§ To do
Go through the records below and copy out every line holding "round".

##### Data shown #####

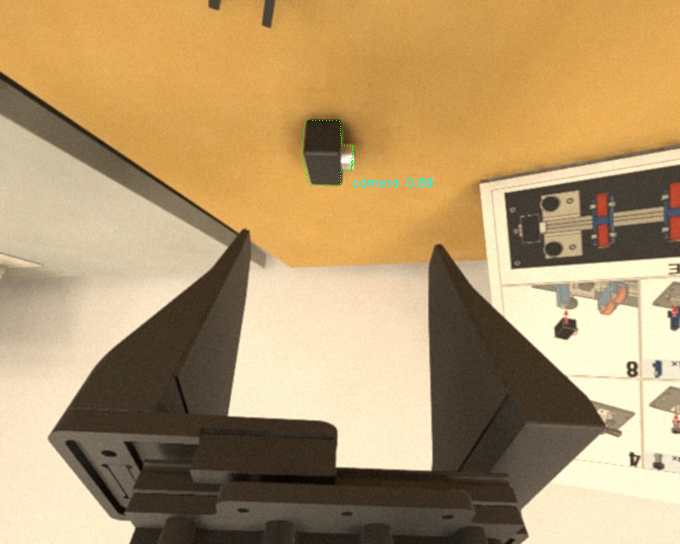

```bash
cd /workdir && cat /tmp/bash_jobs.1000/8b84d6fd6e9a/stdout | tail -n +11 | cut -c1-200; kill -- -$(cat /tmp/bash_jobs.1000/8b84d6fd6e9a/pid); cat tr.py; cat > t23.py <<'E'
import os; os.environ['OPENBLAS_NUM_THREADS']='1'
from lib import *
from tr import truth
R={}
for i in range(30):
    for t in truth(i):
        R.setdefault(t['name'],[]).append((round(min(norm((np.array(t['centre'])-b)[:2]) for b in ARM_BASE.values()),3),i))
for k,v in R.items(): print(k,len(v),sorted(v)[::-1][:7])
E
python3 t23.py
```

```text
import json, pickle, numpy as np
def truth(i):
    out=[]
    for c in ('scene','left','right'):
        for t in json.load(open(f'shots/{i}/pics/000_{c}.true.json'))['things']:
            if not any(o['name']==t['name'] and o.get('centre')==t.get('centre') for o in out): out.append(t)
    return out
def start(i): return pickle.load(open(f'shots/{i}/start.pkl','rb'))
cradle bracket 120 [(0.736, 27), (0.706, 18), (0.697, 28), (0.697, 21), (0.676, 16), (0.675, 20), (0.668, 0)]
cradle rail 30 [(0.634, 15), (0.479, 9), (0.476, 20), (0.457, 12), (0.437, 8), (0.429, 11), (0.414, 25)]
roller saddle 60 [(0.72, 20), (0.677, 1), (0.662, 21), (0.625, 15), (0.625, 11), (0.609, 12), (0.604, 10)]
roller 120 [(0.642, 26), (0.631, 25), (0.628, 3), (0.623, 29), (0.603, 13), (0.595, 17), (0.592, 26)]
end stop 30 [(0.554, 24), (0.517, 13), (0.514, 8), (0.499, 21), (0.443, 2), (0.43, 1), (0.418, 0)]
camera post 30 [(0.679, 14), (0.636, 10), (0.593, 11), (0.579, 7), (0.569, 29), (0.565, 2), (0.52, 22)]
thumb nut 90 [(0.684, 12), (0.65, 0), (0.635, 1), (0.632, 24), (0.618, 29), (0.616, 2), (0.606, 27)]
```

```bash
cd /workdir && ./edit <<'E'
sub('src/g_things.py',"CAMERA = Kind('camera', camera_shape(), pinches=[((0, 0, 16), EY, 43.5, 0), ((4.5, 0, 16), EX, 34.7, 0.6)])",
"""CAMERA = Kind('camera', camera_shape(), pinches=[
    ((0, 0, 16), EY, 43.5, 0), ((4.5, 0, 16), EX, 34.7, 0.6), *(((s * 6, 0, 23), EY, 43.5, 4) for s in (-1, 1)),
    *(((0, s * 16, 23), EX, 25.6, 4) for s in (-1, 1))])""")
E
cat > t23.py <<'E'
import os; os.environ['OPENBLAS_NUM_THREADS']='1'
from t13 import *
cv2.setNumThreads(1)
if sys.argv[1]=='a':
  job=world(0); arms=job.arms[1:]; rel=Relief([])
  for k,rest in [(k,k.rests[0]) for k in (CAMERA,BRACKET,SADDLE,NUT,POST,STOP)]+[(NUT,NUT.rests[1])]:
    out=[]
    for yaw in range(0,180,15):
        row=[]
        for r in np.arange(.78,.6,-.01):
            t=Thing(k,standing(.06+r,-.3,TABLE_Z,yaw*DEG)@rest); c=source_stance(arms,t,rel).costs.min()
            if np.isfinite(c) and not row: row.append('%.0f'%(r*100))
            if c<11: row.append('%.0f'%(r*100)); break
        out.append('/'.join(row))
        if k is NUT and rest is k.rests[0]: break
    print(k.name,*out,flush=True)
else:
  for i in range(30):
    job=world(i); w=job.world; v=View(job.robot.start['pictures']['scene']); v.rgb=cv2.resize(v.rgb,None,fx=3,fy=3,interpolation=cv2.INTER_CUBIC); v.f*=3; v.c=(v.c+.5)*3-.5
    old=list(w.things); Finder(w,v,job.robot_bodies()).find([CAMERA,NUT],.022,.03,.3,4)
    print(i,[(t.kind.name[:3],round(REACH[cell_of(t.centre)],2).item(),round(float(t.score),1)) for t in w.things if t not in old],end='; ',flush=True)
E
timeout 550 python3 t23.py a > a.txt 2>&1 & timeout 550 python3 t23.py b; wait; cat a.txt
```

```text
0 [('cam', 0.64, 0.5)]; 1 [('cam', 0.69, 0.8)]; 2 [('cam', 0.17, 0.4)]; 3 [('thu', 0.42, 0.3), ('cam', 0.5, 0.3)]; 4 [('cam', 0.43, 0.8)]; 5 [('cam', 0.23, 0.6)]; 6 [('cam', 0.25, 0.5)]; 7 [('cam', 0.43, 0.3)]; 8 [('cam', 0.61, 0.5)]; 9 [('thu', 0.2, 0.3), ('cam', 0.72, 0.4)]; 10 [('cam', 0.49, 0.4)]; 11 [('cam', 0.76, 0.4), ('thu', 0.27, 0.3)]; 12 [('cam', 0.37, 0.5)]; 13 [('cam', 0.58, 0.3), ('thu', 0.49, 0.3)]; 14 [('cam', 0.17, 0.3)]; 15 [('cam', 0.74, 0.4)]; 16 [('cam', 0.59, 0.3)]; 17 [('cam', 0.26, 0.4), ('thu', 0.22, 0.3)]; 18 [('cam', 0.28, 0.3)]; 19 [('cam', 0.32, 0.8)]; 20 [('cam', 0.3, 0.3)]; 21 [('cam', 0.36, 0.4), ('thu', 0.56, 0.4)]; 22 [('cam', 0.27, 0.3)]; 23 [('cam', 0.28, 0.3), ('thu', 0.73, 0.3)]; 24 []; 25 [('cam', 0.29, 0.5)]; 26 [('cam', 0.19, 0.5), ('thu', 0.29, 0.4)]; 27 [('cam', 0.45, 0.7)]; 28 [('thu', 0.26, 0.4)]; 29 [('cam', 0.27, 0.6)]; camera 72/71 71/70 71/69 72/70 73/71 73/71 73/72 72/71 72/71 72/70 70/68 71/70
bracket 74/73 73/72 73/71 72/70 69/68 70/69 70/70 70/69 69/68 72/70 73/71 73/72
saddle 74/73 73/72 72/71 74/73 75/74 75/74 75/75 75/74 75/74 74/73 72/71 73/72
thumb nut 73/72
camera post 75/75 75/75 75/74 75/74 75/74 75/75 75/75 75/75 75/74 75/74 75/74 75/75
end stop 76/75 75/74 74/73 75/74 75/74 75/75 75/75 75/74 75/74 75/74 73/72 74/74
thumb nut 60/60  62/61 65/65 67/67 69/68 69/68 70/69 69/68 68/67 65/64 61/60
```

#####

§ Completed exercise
        R.setdefault(t['name'],[]).append((round(min(norm((np.array(t['centre'])-b)[:2]) for b in ARM_BASE.values()),3),i))
    print(i,[(t.kind.name[:3],round(REACH[cell_of(t.centre)],2).item(),round(float(t.score),1)) for t in w.things if t not in old],end='; ',flush=True)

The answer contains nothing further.